На улице было темно, ноль градусов, моросил дождь. У Миши была очень мягкая на ходу «тойота» с правым рулем, как и у большинства здешних машин: Япония захватывает семимильными шагами здешний рынок. Во искупление своей задержки он гнал по мокрому шоссе, лежавшему через сплошную степь, за 100, попутно отвечая на мои расспросы.

Оказалось, что он вовсе не водила, а имеет в Славгороде свой интерес по топливному бизнесу, каким-то образом примешенному к этим выборам — с чего и взялся за довоз меня. Технарь, окончил институт, потом, как водится, торговал всем подряд, пока не поднялся до ГСМ, но и это еще не край его мечты. А край — открыть свой выпуск каких-то втулок для «тойот» на манер мелких японских рукоделен, входящих у японцев в симбиоз с их глобальными концернами. То есть при нашей неспособности узреть себя своими круглыми глазами — узкий, как амбразура, самурайский глаз уже широко простреливает не только наши спорные, но и бесспорные пока пространства…

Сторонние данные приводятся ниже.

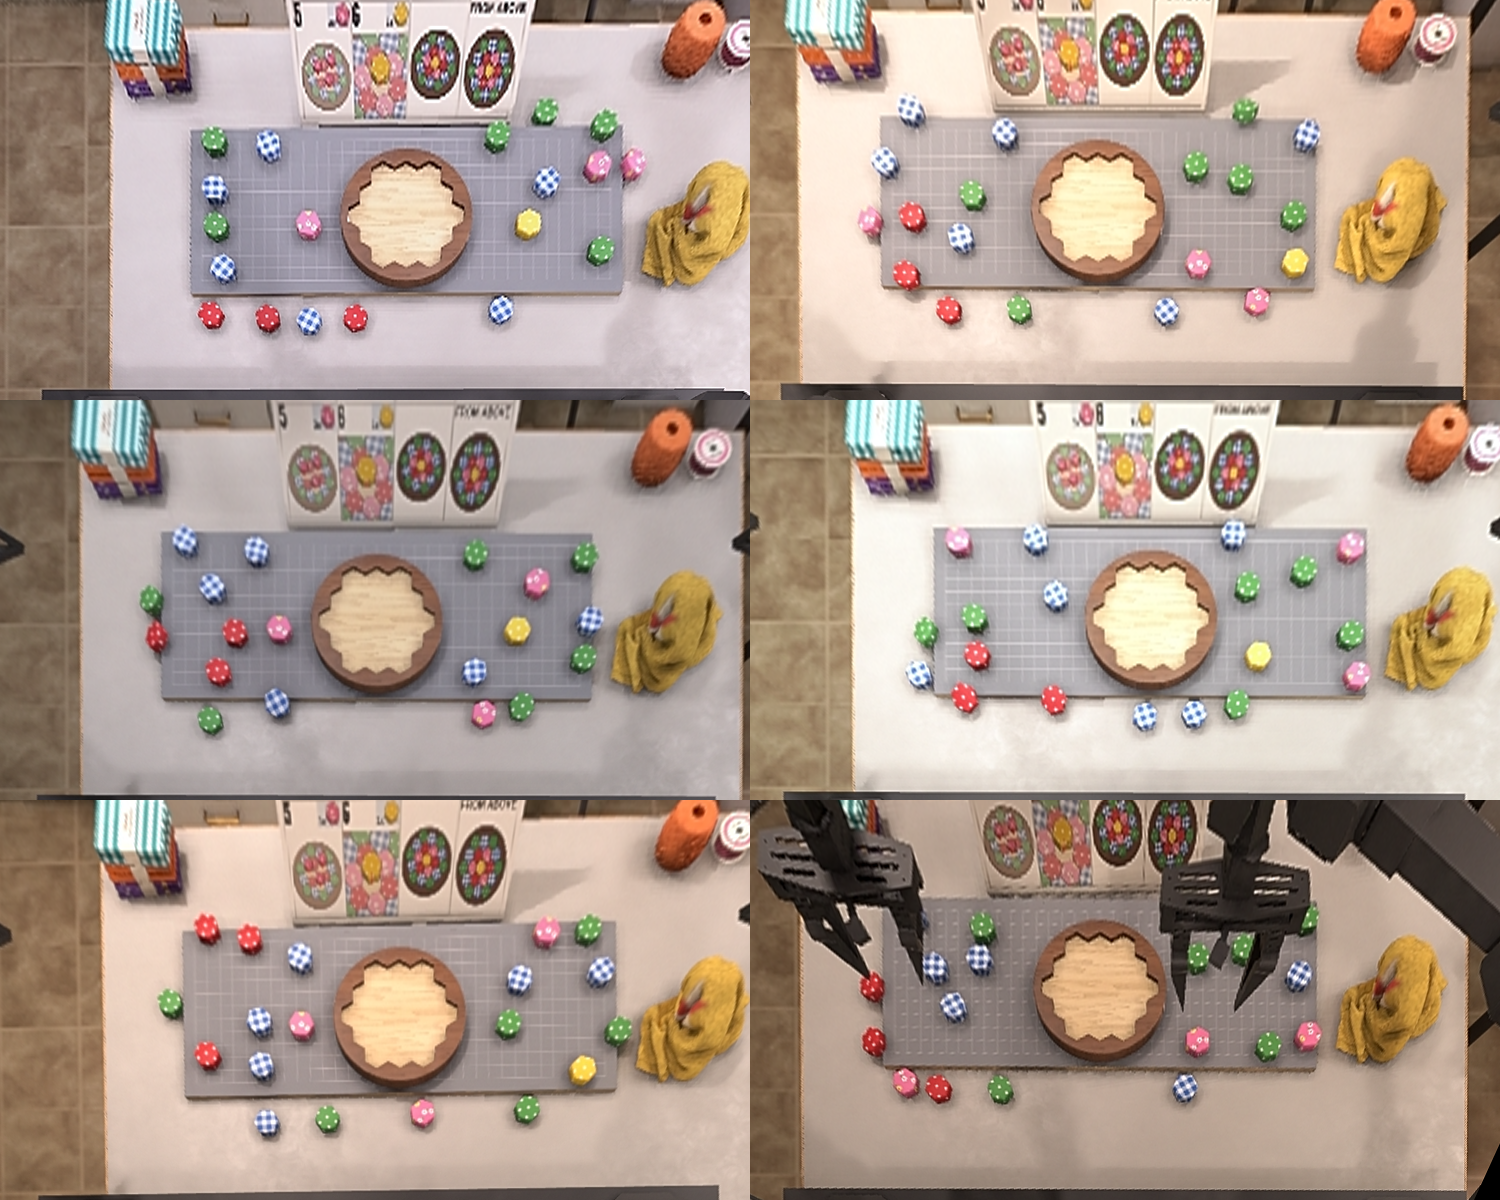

И вдруг наши круглые глаза еще больше округлились — от самой каверзной напасти на облизанном дождем шоссе при шатком ноле градусов. Одно дыхание минусового ветра — и водяная пленка на асфальте стала ледяной, отчего «тойота» неуправляемо заколбасила, развернулась задом наперед — и через встречную полосу улетела в степь.

Спасло нас, что навстречу не было ни одного из то и дело мчавших мимо зерновозов — и что по халатности, подчас благой в не поддающейся уму стране, здесь не прорыли надлежащую канаву по обочине. С шорохом заснеженного ковыля под днищем мы пролетели несколько десятков метров по степи и, разминувшись таким образом с продувшей мимо смертью, остановились. Вышли со слегка дрожащими руками из машины — только ее задний бампер, ставший носовым, чуть треснул о какой-то бугорок.

Миша, только что подвесивший наши жизни на волосок, своим сейчас же сузившимся до японского расчета глазом оценил до цента весь ущерб — и сел опять за руль. Я поднажал и вытолкал его обратно на шоссе, после чего мы поползли уже гораздо тише. И скоро, перед городом с эпическим названием Камень-на-Оби, воочию узрели, от чего нас упасла судьба. Там вдоль шоссе все с той же коркой льда канавка была аккурат прорыта — и за ней лежал вверх дном попавший в ту же переделку джип. Рядом уже стояла «скорая» — и по нашим холкам вновь прошел тот несказанный, как при воздушной яме в самолете, холодок…

Уже по белому дню, после семичасовой дороги, мы наконец въехали в стоящий посреди степи малоэтажный Славгород. Проехали его до другого конца, где за высокими железными воротами на территории большой по местным меркам автобазы сидел наш штаб. Миша провел меня через охранников в управленческое здание — и передал, как заново рожденного, в объятия моих московских корешей.